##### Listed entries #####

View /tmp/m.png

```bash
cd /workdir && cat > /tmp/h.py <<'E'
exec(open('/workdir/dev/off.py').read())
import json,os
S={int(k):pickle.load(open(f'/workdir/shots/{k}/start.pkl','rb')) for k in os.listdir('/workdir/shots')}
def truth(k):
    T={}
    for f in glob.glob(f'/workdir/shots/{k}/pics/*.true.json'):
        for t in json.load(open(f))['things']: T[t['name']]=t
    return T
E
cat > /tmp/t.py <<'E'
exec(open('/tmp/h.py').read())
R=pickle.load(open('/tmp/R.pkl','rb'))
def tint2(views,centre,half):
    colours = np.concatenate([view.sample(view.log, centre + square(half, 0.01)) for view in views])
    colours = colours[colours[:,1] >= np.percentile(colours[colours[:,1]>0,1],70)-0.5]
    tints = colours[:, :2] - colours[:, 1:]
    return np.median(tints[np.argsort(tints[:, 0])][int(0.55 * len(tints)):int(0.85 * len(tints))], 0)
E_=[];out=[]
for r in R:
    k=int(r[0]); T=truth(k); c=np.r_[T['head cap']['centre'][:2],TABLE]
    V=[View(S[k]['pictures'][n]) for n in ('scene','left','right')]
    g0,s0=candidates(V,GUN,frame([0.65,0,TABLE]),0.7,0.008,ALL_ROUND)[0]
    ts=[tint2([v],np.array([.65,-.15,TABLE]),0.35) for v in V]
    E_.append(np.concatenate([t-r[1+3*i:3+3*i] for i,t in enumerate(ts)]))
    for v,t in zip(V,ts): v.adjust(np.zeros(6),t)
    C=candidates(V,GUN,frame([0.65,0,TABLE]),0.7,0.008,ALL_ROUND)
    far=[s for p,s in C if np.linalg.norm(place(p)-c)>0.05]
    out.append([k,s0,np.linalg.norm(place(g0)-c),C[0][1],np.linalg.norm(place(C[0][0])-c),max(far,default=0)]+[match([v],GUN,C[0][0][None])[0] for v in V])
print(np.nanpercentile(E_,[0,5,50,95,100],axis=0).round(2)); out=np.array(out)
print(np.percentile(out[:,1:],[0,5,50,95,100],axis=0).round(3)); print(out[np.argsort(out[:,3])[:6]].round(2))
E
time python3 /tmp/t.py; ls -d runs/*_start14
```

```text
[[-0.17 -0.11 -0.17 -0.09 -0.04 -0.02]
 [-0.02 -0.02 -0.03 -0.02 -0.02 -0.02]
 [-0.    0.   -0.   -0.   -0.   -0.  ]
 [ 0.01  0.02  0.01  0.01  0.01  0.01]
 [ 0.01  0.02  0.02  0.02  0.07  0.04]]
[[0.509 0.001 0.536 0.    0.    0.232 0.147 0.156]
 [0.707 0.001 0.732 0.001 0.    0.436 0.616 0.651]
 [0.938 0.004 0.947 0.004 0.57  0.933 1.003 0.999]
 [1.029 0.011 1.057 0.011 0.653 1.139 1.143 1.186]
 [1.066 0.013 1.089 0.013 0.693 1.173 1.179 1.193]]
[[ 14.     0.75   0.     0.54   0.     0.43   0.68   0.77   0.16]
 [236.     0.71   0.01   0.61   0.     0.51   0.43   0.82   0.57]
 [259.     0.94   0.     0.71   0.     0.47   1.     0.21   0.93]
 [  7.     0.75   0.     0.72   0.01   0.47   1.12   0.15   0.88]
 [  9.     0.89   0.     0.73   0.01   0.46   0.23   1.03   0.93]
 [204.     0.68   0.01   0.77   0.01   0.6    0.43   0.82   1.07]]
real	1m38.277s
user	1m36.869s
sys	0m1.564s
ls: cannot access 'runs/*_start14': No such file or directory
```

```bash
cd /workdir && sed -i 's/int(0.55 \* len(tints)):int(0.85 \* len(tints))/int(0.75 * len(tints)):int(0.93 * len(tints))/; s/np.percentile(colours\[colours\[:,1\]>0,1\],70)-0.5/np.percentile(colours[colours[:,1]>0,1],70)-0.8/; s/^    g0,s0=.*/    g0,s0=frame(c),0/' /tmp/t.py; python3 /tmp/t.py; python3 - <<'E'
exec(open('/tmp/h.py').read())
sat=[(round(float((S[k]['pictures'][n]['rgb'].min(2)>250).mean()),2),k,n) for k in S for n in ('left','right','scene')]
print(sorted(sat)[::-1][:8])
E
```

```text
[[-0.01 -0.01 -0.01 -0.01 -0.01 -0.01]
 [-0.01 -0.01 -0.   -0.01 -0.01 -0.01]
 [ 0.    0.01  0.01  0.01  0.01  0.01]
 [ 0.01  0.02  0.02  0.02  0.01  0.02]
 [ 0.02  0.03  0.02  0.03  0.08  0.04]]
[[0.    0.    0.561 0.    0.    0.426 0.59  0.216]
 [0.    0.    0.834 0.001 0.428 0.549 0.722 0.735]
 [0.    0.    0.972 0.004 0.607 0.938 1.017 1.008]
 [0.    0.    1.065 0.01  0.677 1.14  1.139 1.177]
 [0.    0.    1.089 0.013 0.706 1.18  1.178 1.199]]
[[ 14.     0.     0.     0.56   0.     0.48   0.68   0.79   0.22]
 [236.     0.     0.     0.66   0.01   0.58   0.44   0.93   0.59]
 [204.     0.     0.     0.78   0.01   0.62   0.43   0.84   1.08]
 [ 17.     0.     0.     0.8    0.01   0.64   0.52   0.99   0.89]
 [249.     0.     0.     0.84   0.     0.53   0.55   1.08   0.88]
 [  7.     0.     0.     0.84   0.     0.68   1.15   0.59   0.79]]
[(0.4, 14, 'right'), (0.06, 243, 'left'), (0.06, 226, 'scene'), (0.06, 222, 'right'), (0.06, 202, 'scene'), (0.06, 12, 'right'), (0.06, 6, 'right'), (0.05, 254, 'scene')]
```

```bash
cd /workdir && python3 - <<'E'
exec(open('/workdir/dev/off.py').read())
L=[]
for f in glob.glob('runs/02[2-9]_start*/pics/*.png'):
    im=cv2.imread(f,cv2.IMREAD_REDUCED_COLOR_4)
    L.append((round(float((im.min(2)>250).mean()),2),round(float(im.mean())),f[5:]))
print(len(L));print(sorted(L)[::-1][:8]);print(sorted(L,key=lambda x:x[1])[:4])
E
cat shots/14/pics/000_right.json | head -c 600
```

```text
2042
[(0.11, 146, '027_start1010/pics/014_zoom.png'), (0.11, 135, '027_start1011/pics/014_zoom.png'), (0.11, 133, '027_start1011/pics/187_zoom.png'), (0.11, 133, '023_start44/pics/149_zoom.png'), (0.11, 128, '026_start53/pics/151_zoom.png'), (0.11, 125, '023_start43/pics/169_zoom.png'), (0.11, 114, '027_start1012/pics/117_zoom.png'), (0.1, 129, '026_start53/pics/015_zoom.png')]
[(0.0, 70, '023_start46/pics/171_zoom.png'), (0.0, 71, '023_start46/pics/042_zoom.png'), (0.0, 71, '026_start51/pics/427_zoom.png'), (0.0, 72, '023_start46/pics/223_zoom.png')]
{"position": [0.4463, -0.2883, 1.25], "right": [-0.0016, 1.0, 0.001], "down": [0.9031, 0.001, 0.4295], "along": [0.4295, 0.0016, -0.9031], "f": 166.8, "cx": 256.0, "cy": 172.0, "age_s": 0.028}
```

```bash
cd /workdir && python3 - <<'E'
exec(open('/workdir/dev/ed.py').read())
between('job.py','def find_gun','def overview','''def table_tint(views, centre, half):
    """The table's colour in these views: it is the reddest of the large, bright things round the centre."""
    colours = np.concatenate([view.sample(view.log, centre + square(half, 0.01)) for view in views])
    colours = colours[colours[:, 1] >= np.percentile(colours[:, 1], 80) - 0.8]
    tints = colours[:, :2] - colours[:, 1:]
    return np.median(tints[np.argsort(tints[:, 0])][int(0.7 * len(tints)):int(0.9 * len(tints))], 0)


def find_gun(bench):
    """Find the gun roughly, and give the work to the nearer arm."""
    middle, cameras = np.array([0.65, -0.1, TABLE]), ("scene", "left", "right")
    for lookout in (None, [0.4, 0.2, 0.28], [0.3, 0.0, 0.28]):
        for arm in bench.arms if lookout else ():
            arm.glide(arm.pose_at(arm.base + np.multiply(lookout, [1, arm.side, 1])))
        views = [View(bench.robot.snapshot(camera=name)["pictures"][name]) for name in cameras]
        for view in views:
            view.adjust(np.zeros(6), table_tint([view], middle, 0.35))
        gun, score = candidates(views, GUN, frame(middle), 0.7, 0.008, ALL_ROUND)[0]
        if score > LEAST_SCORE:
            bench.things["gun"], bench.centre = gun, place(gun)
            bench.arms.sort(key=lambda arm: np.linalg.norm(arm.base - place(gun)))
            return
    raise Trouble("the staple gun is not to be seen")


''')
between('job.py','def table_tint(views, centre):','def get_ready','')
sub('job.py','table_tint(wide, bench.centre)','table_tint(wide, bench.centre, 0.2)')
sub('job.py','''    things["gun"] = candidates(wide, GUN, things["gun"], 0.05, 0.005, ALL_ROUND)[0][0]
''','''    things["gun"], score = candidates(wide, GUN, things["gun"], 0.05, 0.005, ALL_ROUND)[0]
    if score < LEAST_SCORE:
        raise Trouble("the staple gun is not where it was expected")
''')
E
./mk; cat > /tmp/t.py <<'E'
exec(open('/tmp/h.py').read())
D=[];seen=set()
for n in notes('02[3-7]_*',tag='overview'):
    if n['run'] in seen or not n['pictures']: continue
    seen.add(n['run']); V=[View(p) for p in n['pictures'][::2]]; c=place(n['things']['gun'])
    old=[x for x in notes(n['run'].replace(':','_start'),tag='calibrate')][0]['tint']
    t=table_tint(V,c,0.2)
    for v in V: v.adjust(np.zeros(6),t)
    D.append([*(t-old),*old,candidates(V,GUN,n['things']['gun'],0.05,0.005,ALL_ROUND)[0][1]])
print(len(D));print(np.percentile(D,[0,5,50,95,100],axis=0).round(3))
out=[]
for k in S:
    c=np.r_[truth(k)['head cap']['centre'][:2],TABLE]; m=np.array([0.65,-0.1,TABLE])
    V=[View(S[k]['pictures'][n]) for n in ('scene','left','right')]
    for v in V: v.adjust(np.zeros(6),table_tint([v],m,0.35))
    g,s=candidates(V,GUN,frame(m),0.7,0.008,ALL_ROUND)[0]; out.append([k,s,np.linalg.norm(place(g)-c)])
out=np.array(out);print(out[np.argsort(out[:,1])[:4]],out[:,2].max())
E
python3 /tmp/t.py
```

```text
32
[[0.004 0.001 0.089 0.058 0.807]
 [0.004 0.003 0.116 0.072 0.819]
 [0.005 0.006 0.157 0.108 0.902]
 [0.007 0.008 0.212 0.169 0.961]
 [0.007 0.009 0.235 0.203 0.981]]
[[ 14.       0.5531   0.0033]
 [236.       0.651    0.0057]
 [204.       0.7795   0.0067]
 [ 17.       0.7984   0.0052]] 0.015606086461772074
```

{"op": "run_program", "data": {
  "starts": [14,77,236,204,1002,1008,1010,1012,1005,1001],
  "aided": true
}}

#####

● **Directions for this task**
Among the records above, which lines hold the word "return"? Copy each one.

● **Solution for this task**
    return T
    return np.median(tints[np.argsort(tints[:, 0])][int(0.55 * len(tints)):int(0.85 * len(tints))], 0)
    return np.median(tints[np.argsort(tints[:, 0])][int(0.7 * len(tints)):int(0.9 * len(tints))], 0)
            return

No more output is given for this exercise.